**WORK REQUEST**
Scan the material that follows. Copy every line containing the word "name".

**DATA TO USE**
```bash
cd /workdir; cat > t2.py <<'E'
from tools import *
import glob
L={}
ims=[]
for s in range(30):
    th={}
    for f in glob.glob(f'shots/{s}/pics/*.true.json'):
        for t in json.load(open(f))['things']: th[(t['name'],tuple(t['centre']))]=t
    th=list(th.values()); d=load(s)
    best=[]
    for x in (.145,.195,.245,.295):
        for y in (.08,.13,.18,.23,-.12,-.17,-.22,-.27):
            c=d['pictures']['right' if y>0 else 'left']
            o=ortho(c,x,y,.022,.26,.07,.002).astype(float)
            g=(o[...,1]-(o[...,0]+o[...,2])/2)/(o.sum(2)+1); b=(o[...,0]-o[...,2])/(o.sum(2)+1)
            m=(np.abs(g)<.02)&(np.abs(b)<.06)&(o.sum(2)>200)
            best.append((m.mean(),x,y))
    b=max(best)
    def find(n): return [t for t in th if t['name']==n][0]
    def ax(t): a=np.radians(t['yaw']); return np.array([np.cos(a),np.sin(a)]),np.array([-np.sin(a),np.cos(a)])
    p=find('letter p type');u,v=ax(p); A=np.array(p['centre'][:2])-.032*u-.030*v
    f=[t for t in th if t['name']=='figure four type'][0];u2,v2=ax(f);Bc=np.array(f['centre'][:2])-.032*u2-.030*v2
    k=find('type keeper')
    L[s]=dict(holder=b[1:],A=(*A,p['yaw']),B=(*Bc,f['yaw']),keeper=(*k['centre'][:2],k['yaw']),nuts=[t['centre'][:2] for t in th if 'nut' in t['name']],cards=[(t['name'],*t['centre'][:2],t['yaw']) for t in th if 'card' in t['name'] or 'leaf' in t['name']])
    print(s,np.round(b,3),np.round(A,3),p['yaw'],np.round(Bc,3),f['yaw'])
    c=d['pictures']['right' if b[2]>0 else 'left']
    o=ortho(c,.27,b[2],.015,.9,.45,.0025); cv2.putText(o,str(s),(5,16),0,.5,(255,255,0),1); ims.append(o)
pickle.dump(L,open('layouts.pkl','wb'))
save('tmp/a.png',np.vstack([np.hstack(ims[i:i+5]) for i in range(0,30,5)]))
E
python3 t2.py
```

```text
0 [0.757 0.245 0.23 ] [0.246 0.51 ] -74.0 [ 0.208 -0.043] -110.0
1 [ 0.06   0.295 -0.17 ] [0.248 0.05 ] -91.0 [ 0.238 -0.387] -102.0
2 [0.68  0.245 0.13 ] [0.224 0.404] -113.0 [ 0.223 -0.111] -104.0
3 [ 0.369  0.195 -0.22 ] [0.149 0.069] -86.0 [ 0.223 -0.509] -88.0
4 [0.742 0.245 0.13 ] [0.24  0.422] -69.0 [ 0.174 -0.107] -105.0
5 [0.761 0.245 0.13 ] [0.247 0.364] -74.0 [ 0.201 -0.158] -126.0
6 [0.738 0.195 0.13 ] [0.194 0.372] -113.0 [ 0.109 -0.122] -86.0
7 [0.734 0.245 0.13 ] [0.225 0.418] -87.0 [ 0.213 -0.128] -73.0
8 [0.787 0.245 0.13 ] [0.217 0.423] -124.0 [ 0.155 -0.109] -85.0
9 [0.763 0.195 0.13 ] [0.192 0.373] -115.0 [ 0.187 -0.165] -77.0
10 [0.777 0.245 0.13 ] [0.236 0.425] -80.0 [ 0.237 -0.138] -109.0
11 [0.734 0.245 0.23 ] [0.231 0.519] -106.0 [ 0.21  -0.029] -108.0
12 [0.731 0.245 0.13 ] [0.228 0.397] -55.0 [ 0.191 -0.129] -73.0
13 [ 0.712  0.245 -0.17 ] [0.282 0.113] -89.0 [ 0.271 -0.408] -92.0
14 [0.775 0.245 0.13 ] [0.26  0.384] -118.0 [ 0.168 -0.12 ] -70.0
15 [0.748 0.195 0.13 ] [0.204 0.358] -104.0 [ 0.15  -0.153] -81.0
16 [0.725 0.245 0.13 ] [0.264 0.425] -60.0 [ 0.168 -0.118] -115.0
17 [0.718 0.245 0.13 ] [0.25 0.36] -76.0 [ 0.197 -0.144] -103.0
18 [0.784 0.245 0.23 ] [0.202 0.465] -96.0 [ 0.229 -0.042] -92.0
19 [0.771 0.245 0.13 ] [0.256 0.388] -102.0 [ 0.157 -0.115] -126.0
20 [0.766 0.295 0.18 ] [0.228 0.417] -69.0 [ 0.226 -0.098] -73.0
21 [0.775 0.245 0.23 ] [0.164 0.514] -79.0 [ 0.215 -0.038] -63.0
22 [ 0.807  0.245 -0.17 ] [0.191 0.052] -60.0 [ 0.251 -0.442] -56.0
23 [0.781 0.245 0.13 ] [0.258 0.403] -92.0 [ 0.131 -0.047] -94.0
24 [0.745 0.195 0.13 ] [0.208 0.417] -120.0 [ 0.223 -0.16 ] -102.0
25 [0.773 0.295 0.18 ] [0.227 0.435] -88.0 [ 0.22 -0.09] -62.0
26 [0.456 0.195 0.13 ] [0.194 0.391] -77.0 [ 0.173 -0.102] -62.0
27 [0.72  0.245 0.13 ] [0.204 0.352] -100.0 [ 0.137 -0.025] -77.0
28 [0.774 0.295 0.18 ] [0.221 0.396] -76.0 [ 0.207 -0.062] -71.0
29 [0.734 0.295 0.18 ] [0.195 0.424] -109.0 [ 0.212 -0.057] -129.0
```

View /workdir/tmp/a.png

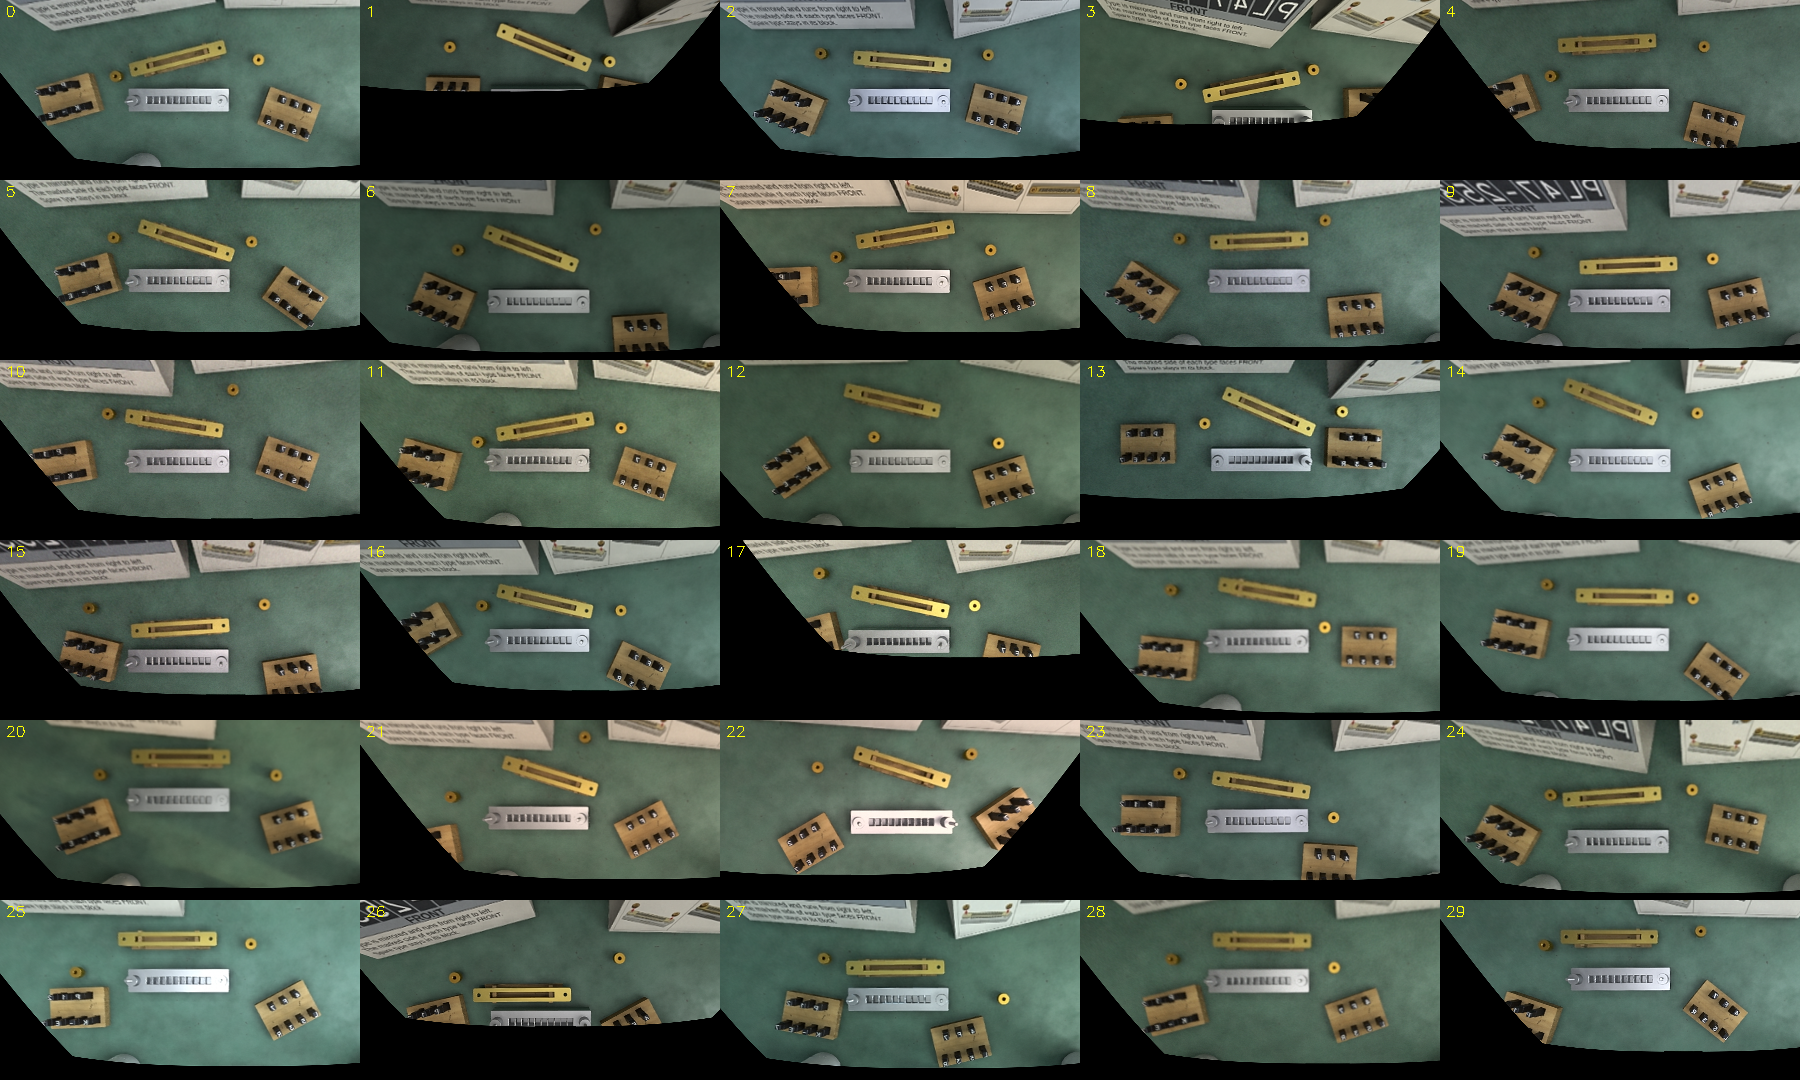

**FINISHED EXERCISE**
        for t in json.load(open(f))['things']: th[(t['name'],tuple(t['centre']))]=t
    def find(n): return [t for t in th if t['name']==n][0]
    f=[t for t in th if t['name']=='figure four type'][0];u2,v2=ax(f);Bc=np.array(f['centre'][:2])-.032*u2-.030*v2
    L[s]=dict(holder=b[1:],A=(*A,p['yaw']),B=(*Bc,f['yaw']),keeper=(*k['centre'][:2],k['yaw']),nuts=[t['centre'][:2] for t in th if 'nut' in t['name']],cards=[(t['name'],*t['centre'][:2],t['yaw']) for t in th if 'card' in t['name'] or 'leaf' in t['name']])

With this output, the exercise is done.